Marras - Where Light Comes To Die

MARRAS – Where Light Comes To Die

Gruppo:Marras
Titolo:Where Light Comes To Die
Anno:2019
Provenienza:Finlandia
Etichetta:Spread Evil Productions
Contatti:Facebook
TRACKLIST

  1. Prologi (Guidance)
  2. Overture Of The Lonely Journey
  3. Lifeless Sculptures
  4. Prologi (Faith)
  5. Sea Of Trees
  6. Prologi (Damnation)
  7. Transition Of The Lightless Path
  8. Where Light Comes To Die
  9. Prologi (Desolation)
  10. Chamber Of Penance
DURATA:33:52

Riunire una manciata di musicisti esperti, che militano normalmente in gruppi diversi, non è sempre garanzia per realizzare un disco vincente e i fallimenti delle all star band sono lì a dimostrarcelo. Non è però il caso dei Marras, novità black metal finnica (e non sarda…) dell’inverno 2019-2020 che riunisce nomi noti della scena locale quali Valgrinder al basso e tastiere (dai Förgjord), V-KhaoZ alle tastiere (Vargrav ed ex Azaghal, fra i tanti) e H alla voce (conosciuto come Nekroführer nei Nekrokrist SS) insieme al batterista Vilthor (che ha da poco pubblicato un disco anche coi Mimorium) e al chitarrista-cantante Obscurus.

Where Light Comes To Die esce per la piccola etichetta connazionale Spread Evil Distribution e si presenta con un look piuttosto true: copertina in bianco, nero e grigio con creature mostruose, logo arzigogolato ma soprattuto un retro cd con le foto dei componenti del gruppo inserite all’interno di riquadri decorati che rimandano a In The Nightside Eclipse o Nord… Un biglietto da visita così ortodosso in realtà rivela un interessante mosaico musicale composto da due tipi di tasselli: i brani strettamente black metal più articolati e gli intermezzi atmosferici dalla durata minore, che si dividono quasi equamente gli spazi in scaletta (quattro a sei il risultato finale).

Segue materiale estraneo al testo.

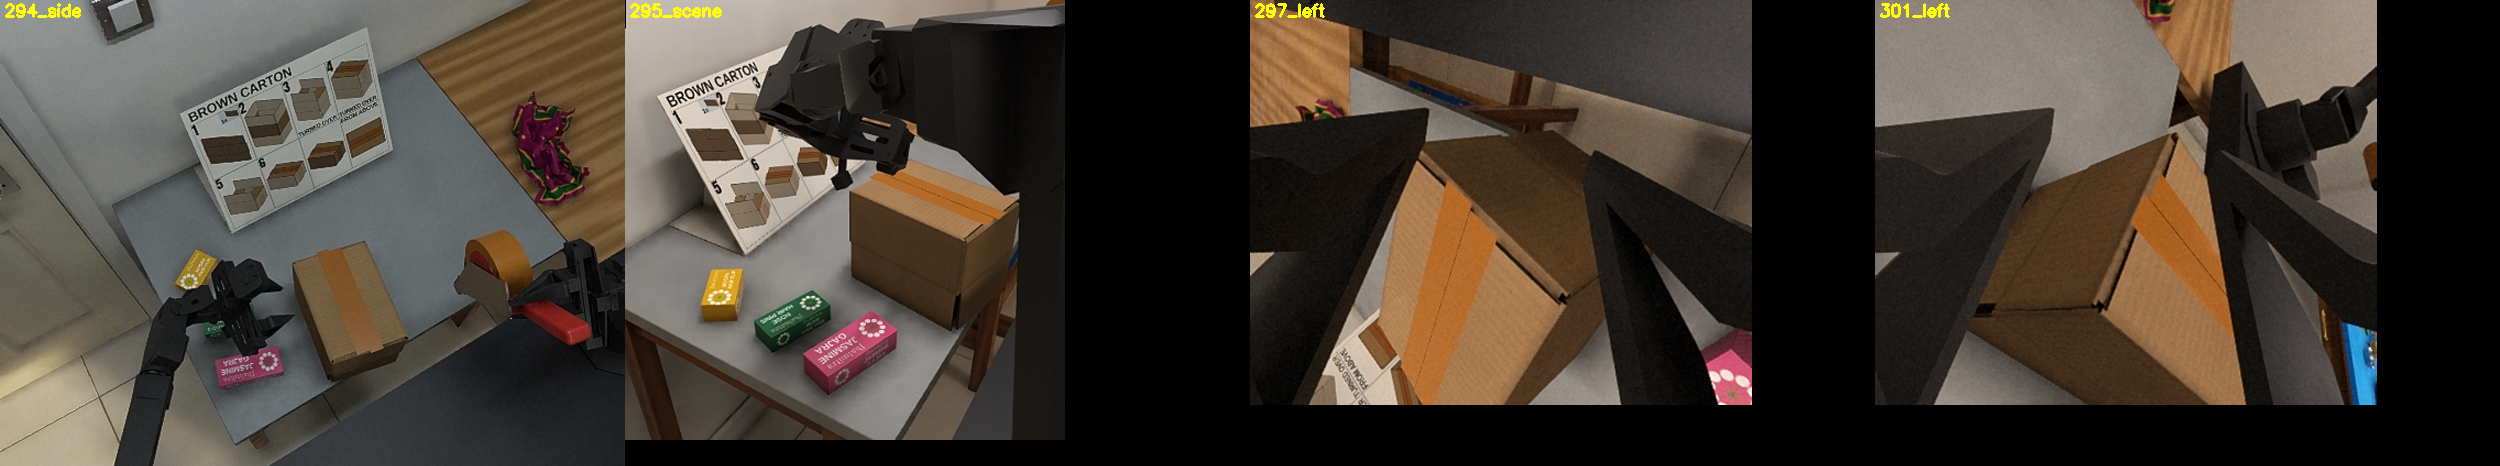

Agli occhi, o meglio alle orecchie, dell’ascoltatore Where Light Comes To Die risulta sempre vivido e sfaccettato, stimolando la curiosità e l’attenzione. Le melodie desolanti eseguite dalle chitarre in tremolo picking trovano spesso un’alleanza coi tappeti di tastiere che aumentano la profondità delle atmosfere, mentre uno scream lacerante e un growl rabbioso non si risparmiano, regalando anche fasi di botta e risposta. Lungo la scaletta incrociamo così sensazioni variegate ma coerenti all’idea di oppressione generale: le sfuriate di “Lifeless Sculptures”, i sentori maestosi e misteriosi di “Sea Of Trees”, gli scatti di sofferenza di “Chamber Of Penance”, l’intimità acustica di “Prologi (Damnation)”, i tratti pomposi di “Transition Of The Lightless Path”, quelli sinfonici di “Prologi (Desolation)” o ancora quelli speranzosi di “Prologi (Guidance)”.

Dal punto di vista concettuale, i Marras battono il terreno sicuro di negatività, sofferenza e oscurità sin dal nome, termine antico finlandese utilizzato per indicare la morte. I testi sono scritti in inglese, con versi brevi, semplici e asciutti ma che non scadono nel dozzinale. “Lifeless Sculptures” suona come un elogio alla morte e alla desolazione, mentre “Sea Of Trees” è dedicata alla celebre foresta giapponese di Aokigahara, luogo tristemente noto per essere meta di pellegrinaggio per aspiranti suicidi.

Nel campo del black metal più tradizionale, Where Light Comes To Die suona fresco e liscio, merito dell’alternanza stilistica illustrata e di una durata molto contenuta che invoglia all’ascolto ripetuto. Prendiamo quindi nota del nome Marras e restiamo in attesa con curiosità di nuove e interessanti evoluzioni future.